Figure 1. Single-amplified genomes (SAGs) obtained from human skin bacteria. (A,B) Completeness and contamination statistics for (A) 675 SAGs and (B) 64 metagenome-assembled genomes (MAGs) that were obtained from 8 adult subjects, including three cohabitation groups (group1: WSK001 and WSK002, group2: WSK003 and WSK004, group3: WSK007 and WSK008). (C) Relative abundance profiles of skin bacteria in 8 individuals. Box plots indicate the phylogenetic composition calculated based on SAG numbers or metagenomic reads. (D) Taxonomic annotation of high-quality (Completeness > 90%, Contamination < 5%) and medium-quality (Completeness ≥ 50%, Contamination < 10%) SAGs. Inner circle: host; outer circle: SAG quality; inner bar: completeness; outer bar: contamination rate. Bars are colored by species. Tree edges are colored by family.

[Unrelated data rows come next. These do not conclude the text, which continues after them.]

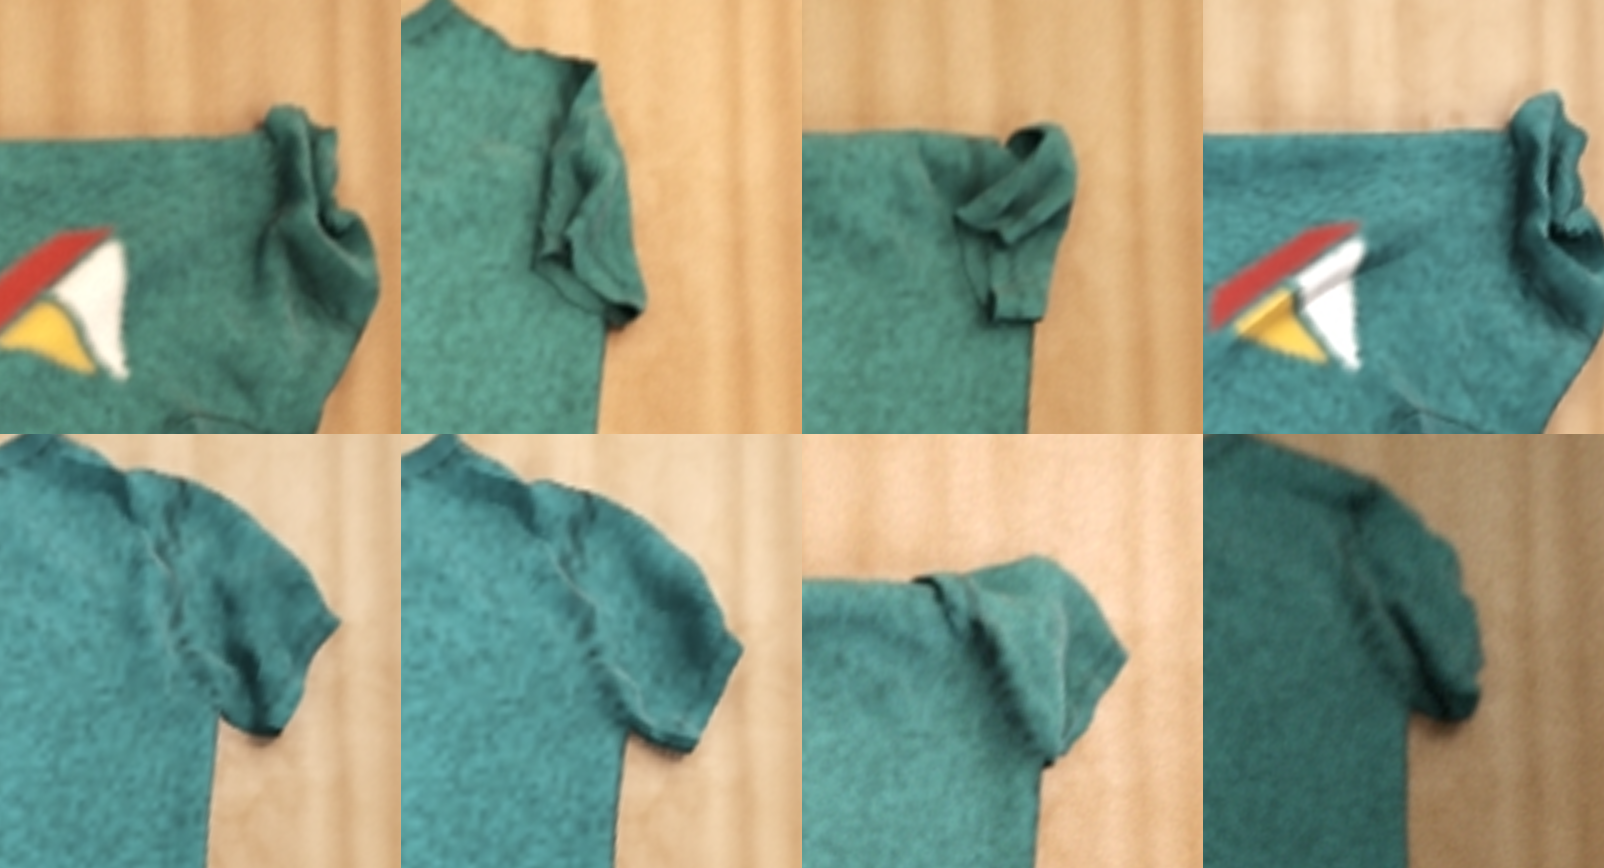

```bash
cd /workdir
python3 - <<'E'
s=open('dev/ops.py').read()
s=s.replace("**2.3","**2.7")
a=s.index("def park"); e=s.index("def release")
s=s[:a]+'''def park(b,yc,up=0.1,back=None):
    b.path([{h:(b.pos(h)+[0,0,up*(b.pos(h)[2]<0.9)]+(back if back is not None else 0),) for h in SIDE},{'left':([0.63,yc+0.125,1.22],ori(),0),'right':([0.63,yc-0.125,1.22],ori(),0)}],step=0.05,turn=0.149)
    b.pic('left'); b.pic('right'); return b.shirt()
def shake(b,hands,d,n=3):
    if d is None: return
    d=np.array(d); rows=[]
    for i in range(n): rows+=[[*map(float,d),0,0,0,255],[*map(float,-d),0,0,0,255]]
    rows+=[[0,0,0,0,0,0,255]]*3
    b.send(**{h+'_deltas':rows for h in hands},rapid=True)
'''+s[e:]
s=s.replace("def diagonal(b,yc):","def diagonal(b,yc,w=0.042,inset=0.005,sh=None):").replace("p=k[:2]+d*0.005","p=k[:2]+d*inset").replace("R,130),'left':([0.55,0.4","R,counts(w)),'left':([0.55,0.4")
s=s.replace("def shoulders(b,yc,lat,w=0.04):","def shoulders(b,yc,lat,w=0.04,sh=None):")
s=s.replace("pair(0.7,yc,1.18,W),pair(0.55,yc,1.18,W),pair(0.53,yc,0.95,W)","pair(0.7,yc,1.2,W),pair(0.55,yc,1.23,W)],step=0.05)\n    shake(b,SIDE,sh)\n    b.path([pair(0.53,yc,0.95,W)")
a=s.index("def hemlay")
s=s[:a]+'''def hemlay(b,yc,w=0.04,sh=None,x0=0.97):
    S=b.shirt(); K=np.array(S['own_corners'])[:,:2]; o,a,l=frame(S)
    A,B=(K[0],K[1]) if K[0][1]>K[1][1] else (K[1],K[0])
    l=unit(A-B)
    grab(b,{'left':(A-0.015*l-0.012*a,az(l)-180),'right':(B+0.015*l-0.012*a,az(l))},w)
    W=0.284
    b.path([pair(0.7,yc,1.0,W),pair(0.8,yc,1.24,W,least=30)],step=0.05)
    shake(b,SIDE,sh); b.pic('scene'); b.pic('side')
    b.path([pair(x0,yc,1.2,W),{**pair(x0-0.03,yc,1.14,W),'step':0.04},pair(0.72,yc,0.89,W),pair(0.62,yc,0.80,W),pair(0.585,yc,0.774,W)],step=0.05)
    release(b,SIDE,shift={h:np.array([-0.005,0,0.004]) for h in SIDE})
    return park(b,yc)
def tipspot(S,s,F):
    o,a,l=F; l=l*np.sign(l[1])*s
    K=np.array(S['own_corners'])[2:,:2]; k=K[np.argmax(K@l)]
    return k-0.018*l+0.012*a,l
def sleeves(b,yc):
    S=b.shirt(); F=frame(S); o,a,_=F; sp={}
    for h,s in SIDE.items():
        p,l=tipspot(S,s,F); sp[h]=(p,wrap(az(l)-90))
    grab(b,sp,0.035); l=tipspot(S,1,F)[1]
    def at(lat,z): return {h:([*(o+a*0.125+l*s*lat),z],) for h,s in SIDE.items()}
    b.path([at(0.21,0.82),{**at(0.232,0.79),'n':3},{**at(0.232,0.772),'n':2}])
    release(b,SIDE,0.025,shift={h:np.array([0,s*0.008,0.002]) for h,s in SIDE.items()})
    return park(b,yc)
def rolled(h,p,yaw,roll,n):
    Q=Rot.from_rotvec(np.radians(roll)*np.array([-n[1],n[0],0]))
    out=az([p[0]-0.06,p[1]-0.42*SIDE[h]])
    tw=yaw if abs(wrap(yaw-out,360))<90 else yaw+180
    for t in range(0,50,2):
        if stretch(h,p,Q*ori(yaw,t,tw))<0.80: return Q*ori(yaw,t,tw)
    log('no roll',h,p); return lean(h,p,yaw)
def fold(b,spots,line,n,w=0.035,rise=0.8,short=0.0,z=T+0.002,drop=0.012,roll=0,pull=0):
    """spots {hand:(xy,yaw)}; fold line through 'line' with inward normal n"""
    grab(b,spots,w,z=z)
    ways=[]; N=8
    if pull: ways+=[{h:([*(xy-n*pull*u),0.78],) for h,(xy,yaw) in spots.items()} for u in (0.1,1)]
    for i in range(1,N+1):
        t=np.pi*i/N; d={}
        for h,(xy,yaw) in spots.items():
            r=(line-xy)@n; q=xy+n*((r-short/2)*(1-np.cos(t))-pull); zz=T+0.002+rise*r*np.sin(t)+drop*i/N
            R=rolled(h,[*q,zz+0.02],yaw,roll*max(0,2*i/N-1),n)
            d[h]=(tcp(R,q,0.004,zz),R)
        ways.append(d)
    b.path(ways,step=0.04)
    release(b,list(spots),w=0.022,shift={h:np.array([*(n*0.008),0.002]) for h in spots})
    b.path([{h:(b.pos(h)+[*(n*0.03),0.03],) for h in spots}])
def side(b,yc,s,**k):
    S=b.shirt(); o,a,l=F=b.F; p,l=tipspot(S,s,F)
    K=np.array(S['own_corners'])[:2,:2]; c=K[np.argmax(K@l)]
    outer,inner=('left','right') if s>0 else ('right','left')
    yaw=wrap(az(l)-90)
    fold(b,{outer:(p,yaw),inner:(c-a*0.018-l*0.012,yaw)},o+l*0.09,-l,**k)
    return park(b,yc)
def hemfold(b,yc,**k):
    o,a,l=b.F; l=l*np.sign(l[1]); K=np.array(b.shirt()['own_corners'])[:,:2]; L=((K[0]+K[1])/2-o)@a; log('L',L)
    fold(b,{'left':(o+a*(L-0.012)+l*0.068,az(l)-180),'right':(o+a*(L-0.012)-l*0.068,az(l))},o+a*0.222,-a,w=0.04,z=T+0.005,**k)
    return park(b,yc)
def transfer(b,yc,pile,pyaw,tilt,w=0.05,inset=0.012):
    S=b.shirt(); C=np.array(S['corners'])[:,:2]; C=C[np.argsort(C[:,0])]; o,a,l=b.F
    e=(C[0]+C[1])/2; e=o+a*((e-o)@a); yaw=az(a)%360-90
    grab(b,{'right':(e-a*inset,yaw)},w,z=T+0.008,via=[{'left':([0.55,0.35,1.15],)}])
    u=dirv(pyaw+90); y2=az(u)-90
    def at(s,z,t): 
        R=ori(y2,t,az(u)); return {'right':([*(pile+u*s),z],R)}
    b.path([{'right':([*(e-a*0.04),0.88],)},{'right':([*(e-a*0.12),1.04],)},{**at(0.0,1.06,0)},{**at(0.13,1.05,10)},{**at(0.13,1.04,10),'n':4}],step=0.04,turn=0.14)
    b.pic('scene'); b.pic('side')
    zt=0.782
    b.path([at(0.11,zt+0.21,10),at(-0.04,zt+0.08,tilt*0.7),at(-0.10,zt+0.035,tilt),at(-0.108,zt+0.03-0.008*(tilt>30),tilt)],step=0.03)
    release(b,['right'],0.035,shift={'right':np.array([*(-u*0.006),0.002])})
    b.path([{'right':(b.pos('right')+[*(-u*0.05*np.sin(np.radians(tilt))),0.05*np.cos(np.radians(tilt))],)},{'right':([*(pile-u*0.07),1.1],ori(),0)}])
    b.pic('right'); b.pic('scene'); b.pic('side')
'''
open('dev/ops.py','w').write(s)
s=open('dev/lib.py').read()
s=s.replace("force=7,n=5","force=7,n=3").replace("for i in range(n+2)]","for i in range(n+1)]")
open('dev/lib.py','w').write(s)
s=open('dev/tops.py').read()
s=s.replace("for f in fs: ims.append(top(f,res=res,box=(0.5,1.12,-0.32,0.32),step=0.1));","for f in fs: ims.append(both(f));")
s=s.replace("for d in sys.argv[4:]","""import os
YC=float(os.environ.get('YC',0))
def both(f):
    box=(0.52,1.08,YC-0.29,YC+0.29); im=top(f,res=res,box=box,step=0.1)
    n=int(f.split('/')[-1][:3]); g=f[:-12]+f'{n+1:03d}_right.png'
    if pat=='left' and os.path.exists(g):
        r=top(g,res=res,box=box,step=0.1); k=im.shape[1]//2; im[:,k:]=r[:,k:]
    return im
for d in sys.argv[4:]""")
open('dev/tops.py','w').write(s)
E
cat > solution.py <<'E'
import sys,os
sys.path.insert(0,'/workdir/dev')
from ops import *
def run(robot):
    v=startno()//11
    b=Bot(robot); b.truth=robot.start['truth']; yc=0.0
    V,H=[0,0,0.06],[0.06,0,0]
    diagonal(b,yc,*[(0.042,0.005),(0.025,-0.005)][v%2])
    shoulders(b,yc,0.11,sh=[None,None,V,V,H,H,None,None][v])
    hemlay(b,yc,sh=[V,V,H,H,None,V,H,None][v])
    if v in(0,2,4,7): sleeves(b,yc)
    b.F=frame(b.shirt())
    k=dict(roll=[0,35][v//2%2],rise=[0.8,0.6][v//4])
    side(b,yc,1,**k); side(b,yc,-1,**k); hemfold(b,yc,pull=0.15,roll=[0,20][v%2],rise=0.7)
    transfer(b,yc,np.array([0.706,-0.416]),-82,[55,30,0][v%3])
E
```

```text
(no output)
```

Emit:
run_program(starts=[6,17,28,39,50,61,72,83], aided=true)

The bacterial phylogenetic trends of the obtained SAGs differed between human hosts (Figures 1C,D), and the bacterial compositions based on SAGs and shotgun metagenomics showed that some bacteria were common in the same host. However, their compositional proportions were not consistent. An average of 6.0% (0.5–26.5%) of the acquired raw sequence reads in shotgun metagenomics were derived from the contaminated human genome, while 0.02% (0.00–10.8%) of the raw sequence reads in single-cell genomics were derived from the human genome.
Single-cell genomics yielded 10-fold more non-redundant HQ and MQ genomes than shotgun metagenomics (Figure 2A). Further, multiple non-redundant SAGs from Moraxella_A osloensis_A (197 SAG) and Staphylococcus spp. (especially Staphylococcus epidermidis 115 SAG), Klebsiella_B aerogenes (84 SAG) were recovered. These SAGs showed that genomes of multiple unique strain genomes were obtained in the genera Staphylococcus and Moraxella (Figure 2B). On the other hand, since all MAGs were species-representative genomes, no more than two bacterial strain MAGs of the same species were recovered from the same host.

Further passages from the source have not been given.